Non-oxygenic photosynthesis (anoxic photosynthesis) uses photons at longer wavelengths to split molecules such as hydrogen sulphides rather than water, and is far more suited to the light from red dwarfs.

So life on Trappist-1? Likely no Great Oxidation Event, but instead anoxygen photosynthetic bacteria would dominate over oxygen-producing cyanobacteria. Without oxygen, complex animal life may not exist! -- William Welsh at #IAU2024 #Astronomy2024

@elizabethtasker I’ll take alien algae. That would still be really cool.

@elizabethtasker
No complex life without oxygen?

<Loricifera has entered the chat>

https://en.wikipedia.org/wiki/Loricifera

Loricifera - Wikipedia

@mike_malaska kinda dinky!

@elizabethtasker @mike_malaska Oh sure, *you* try living in an anoxic lightless environment!

(No, I guess they’re not going to produce a star-faring civilization. But it’s still pretty cool!)

@mike_malaska @elizabethtasker That’s really cool! I’d love to know if they still have mitochondria.

But with all extremophiles I would think the real question relevant to exolife is not whether they can *survive* in that environment, but whether they *arose* there to begin with. Humans can now live in all sorts of environments that we could never have arisen in initially.
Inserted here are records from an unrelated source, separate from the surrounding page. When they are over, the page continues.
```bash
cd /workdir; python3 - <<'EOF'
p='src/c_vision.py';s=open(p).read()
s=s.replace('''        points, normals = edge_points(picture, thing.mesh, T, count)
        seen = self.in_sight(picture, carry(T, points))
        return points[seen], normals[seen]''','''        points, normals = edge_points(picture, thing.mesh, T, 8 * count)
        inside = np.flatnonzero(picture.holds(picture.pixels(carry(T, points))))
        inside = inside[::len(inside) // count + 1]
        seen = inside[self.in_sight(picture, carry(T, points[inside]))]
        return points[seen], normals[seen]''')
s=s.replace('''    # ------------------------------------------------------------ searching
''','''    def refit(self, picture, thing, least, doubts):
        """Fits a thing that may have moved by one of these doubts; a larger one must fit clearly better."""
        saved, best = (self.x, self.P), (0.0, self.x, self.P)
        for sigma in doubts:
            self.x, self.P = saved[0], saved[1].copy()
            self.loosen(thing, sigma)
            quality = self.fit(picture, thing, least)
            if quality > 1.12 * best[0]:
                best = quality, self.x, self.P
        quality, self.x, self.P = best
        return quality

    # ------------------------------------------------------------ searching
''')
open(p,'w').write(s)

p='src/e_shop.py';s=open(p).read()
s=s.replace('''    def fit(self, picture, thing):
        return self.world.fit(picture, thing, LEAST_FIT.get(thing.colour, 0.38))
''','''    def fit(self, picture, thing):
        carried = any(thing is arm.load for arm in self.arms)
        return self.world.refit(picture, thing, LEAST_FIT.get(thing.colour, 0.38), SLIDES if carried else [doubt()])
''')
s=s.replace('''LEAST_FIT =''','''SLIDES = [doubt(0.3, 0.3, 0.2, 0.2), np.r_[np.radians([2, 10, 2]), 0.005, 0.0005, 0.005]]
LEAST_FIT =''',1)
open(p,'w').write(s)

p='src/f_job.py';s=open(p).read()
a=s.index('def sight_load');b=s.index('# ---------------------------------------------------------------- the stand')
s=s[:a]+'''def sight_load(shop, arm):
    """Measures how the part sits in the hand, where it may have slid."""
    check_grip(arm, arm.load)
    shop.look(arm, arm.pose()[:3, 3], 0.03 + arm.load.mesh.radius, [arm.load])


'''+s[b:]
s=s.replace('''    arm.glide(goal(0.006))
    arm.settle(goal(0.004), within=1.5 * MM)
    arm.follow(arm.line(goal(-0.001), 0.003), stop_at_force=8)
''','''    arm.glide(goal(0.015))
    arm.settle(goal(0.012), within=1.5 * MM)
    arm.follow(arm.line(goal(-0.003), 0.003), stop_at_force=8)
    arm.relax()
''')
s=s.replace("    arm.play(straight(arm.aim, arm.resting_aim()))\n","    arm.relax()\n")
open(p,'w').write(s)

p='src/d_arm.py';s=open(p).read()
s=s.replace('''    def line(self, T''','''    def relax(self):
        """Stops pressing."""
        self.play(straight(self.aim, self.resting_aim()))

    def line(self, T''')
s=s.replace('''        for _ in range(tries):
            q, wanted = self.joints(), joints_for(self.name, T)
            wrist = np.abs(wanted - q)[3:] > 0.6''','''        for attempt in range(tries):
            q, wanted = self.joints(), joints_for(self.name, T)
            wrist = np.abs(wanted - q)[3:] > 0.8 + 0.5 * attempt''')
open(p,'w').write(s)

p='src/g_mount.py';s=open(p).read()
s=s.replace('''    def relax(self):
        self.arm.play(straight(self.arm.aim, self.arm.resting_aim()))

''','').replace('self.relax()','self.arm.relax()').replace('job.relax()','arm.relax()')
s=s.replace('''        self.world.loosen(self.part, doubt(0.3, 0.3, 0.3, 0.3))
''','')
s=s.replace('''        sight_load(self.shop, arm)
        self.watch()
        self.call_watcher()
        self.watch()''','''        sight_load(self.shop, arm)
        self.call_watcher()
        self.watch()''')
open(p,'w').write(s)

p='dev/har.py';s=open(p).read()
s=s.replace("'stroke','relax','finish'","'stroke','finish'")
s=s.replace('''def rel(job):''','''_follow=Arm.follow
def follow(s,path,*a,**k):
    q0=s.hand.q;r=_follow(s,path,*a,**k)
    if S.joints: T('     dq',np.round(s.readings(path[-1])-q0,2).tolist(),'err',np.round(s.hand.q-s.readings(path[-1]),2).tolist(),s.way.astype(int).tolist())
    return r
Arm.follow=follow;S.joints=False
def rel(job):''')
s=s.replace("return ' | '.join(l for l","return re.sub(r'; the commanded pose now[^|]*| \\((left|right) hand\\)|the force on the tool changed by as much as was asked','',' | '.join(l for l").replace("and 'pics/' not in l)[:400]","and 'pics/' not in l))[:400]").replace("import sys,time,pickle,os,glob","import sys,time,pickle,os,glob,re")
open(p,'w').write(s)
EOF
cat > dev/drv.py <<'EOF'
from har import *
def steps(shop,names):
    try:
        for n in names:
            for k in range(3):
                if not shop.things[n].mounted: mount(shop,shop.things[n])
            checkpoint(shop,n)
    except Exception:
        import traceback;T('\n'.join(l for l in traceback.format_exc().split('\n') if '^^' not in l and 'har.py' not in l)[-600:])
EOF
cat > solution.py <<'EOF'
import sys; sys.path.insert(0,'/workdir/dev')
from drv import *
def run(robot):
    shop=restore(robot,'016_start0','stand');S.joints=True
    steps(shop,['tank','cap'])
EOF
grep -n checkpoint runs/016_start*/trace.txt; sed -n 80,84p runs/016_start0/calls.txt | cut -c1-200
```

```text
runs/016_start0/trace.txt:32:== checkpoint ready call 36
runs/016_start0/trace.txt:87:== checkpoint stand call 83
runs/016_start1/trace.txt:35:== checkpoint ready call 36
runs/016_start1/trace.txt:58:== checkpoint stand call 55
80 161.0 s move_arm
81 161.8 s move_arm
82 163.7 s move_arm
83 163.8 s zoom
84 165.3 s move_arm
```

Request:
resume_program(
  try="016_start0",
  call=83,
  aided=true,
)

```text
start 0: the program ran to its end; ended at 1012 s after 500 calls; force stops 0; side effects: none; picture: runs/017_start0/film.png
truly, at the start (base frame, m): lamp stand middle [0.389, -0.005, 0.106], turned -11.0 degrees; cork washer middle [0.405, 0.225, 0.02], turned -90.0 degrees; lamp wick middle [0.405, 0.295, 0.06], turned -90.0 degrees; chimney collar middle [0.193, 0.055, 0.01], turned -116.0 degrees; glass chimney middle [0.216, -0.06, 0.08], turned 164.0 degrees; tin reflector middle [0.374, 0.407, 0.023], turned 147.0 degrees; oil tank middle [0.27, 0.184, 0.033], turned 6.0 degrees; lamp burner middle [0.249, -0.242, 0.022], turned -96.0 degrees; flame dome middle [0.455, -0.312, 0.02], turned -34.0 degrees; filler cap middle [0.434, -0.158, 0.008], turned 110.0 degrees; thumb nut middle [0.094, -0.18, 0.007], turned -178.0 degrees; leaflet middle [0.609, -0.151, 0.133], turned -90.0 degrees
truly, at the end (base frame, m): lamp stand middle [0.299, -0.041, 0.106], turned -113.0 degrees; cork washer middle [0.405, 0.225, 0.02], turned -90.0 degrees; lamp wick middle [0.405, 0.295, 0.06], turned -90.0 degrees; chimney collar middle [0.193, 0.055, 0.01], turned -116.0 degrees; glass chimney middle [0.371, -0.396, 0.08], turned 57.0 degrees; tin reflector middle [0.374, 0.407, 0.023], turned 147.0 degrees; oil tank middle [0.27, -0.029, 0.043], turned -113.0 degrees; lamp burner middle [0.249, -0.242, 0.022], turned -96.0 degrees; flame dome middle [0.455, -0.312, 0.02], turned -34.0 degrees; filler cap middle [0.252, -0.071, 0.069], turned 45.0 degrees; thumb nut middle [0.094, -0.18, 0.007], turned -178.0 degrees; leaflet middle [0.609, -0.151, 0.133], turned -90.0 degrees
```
@michaelgemar @mike_malaska this wasn’t about extremophiles, but about how the available energy might change the chemical reactions that drive the emergence of life.

@elizabethtasker @michaelgemar

Yeah. I've no clue on orgin of life. (Maybe hydrothermal pocket? Maybe warm little pond, maybe deep ice pocket? Maybe delivered from somewhere else?)

But energy to maintain and grow a multicellular thing (even tiny) seems to not absolutely require high-energy oxygen.

So, by analogy, maybe a red dwarf illuminated thing can also be tiny multicellular?

@elizabethtasker @mike_malaska It seems like an extreme environment for complex life, but I take your point. My more general point was that there are very likely to be environments that pre-existing species can adapt to, but could never have evolved in in the first place.